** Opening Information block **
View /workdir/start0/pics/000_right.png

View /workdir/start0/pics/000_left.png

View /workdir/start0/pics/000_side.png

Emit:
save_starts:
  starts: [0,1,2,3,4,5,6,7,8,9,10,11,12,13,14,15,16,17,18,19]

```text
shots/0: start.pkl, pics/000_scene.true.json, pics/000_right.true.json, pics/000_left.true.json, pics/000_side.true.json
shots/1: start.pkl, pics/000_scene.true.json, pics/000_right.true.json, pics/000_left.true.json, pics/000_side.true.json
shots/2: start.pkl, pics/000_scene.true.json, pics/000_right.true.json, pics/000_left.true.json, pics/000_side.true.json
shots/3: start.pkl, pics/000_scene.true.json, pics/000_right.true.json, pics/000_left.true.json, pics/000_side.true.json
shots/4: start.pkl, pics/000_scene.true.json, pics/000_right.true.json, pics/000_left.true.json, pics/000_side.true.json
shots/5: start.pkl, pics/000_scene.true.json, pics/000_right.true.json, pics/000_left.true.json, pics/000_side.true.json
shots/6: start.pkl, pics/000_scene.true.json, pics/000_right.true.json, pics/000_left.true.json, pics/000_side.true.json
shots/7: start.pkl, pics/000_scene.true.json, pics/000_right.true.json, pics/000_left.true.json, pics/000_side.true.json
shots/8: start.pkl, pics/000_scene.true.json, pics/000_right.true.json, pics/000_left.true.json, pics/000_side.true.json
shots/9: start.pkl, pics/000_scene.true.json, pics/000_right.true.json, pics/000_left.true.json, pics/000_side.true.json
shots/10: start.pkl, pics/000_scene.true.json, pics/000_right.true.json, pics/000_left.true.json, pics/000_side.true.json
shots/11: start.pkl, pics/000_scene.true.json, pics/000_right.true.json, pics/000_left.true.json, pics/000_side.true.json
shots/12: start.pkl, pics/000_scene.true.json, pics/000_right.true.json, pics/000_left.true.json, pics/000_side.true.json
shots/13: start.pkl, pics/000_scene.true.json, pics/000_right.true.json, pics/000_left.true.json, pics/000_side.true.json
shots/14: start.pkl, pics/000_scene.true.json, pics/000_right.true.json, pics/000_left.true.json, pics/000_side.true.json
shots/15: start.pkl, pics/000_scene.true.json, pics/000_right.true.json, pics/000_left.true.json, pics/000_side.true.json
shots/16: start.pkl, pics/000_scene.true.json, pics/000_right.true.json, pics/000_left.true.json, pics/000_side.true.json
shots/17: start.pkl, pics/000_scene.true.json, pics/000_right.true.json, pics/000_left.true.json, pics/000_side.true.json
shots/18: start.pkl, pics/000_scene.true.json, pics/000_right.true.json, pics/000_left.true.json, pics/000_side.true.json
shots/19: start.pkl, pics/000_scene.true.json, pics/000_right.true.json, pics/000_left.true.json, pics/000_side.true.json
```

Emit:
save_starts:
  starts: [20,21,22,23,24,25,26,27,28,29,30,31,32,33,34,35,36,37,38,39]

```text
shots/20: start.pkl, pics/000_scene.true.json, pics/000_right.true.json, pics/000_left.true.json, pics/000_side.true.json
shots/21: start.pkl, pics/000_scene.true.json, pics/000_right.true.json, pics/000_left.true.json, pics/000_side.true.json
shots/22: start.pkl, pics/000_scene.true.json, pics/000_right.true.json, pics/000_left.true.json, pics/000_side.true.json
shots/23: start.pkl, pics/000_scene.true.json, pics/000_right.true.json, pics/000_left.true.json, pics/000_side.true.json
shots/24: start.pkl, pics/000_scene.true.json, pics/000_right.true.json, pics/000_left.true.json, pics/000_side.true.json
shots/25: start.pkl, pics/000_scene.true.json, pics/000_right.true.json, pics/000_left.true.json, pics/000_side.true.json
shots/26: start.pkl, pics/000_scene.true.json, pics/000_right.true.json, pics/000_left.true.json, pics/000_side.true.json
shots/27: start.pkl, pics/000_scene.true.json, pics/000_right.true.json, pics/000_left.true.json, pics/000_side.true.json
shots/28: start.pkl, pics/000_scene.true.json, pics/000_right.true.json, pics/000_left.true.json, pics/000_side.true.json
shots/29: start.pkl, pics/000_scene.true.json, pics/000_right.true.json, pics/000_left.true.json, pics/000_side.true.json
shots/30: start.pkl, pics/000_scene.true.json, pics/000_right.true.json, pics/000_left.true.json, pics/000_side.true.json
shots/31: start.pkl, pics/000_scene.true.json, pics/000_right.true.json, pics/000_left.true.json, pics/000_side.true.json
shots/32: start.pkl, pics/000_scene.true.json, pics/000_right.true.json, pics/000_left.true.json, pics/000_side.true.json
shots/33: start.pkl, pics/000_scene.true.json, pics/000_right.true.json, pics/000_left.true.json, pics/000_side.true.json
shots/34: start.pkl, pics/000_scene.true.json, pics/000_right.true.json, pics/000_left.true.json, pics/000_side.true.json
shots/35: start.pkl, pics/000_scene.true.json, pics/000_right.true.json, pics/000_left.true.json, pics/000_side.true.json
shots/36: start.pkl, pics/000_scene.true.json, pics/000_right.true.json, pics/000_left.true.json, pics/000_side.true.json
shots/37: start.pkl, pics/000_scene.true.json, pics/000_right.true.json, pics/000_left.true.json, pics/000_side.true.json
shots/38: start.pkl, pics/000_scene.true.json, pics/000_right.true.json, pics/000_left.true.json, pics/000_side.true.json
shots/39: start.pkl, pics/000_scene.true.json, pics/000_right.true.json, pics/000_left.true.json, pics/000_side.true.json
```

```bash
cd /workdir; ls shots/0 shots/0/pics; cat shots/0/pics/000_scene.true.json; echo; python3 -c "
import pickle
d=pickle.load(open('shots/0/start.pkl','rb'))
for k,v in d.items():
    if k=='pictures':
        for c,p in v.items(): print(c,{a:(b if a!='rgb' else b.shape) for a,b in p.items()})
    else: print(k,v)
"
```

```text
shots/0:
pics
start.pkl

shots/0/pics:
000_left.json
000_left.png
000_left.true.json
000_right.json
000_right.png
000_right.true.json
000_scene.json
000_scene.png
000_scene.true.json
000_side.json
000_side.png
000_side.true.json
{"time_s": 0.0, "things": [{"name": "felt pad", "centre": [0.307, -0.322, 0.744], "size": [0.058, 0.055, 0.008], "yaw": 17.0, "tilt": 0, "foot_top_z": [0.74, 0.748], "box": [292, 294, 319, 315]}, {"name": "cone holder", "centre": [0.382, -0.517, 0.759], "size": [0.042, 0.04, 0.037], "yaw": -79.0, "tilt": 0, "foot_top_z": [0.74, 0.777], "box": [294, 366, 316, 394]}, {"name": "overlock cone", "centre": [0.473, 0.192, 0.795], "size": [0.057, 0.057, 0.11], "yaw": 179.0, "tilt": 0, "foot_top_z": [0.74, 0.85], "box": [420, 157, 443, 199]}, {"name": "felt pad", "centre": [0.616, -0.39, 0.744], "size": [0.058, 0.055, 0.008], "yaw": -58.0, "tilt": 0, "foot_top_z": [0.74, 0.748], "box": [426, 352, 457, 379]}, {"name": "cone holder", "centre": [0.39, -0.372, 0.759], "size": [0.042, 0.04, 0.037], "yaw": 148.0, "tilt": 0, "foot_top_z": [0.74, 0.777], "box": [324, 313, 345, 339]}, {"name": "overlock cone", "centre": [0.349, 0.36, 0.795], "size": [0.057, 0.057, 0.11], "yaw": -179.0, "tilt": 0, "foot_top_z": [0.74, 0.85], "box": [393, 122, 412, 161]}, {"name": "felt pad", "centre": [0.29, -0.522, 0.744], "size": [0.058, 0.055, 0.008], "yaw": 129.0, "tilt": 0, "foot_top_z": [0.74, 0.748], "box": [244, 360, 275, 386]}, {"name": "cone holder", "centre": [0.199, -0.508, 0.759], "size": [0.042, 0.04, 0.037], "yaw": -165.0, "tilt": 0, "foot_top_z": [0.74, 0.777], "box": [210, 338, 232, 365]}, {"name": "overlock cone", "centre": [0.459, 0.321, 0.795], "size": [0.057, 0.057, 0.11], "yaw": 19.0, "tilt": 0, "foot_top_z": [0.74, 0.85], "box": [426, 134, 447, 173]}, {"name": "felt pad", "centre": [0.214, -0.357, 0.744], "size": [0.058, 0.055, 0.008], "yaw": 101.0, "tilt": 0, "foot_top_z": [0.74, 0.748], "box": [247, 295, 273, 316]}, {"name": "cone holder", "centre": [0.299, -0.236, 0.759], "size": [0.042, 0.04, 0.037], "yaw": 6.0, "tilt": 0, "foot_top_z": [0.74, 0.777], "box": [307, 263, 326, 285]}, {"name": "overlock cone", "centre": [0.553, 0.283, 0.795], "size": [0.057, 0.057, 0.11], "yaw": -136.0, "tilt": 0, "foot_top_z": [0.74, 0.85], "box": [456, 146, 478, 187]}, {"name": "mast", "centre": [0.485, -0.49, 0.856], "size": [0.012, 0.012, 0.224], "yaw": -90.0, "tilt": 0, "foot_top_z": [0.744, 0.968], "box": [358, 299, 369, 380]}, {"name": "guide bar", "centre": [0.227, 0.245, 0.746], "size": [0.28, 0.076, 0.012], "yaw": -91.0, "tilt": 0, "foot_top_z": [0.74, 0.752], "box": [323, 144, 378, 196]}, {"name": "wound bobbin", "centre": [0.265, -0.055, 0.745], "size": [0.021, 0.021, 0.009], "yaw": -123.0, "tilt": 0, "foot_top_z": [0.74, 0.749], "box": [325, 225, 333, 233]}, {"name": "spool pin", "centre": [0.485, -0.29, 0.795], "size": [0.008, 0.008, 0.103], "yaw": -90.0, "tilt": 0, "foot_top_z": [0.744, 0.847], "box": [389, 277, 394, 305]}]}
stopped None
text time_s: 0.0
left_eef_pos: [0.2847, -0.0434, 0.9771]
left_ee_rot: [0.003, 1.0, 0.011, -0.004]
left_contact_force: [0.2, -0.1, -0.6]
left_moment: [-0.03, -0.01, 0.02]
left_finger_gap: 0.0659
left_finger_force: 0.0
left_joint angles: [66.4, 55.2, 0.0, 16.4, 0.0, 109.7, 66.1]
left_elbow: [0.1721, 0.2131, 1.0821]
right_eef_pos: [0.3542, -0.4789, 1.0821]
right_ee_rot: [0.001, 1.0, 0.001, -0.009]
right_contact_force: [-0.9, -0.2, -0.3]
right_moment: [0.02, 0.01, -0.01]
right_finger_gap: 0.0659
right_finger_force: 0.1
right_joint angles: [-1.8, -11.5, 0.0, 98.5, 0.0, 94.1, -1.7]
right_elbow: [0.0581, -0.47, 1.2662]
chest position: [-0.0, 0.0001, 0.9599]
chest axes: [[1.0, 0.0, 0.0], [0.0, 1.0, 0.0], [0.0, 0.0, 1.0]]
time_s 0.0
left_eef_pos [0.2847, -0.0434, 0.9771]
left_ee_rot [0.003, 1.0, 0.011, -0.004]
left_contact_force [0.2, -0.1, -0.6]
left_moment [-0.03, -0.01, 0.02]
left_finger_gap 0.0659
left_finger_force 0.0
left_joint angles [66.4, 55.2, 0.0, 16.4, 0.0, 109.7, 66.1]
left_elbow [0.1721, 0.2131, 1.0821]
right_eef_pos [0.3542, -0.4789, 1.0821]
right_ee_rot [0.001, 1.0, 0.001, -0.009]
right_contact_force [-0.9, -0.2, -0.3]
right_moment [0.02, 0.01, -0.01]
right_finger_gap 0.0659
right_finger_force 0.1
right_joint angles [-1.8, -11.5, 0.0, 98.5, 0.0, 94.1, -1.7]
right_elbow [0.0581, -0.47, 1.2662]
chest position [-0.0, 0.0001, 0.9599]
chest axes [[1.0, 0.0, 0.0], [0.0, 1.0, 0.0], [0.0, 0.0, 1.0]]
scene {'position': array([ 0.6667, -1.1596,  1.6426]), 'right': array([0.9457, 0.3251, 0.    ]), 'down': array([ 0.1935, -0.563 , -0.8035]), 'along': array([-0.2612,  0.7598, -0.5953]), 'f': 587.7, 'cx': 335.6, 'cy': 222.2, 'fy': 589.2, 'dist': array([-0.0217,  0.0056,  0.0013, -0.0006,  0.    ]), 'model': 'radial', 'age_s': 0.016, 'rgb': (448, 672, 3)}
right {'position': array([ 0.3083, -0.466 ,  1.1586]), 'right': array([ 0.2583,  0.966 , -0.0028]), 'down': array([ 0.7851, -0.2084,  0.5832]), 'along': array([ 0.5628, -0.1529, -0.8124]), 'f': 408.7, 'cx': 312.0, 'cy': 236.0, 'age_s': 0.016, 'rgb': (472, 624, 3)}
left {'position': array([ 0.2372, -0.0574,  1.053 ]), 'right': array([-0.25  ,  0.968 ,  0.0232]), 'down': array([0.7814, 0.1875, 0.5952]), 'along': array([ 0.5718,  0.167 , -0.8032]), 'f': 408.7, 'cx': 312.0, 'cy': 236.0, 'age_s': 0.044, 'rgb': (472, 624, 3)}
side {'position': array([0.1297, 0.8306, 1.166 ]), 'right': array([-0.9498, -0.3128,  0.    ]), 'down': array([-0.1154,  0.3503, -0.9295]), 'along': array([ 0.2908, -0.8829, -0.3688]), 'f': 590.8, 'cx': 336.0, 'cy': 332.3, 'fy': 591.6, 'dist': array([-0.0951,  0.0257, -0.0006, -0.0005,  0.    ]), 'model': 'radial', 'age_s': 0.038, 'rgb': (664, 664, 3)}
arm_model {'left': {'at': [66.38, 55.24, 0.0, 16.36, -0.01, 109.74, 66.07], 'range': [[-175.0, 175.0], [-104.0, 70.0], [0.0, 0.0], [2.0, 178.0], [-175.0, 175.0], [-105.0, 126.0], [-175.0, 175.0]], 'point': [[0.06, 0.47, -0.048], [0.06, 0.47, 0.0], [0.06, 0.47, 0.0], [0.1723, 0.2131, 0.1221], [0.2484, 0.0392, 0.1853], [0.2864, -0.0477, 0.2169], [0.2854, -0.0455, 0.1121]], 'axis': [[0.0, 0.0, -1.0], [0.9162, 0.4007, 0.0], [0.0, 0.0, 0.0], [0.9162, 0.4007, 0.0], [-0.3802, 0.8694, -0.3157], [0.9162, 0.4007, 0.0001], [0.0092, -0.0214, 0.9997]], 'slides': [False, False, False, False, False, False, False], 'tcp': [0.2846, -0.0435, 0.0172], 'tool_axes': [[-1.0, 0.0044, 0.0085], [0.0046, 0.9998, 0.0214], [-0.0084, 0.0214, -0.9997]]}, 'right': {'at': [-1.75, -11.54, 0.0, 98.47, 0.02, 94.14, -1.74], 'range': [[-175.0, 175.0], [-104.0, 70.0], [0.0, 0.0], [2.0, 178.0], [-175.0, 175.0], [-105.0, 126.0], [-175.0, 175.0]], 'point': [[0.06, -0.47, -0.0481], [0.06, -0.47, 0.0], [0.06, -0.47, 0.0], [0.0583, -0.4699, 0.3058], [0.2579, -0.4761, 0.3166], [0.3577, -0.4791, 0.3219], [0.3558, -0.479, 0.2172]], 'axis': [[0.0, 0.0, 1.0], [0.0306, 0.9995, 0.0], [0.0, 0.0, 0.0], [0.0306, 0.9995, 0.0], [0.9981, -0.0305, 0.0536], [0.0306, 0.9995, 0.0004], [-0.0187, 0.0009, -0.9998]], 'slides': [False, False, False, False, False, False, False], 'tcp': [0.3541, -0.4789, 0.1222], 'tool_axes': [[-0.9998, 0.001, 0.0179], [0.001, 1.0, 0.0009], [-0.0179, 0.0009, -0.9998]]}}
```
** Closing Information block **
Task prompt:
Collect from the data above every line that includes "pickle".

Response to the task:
import pickle
d=pickle.load(open('shots/0/start.pkl','rb'))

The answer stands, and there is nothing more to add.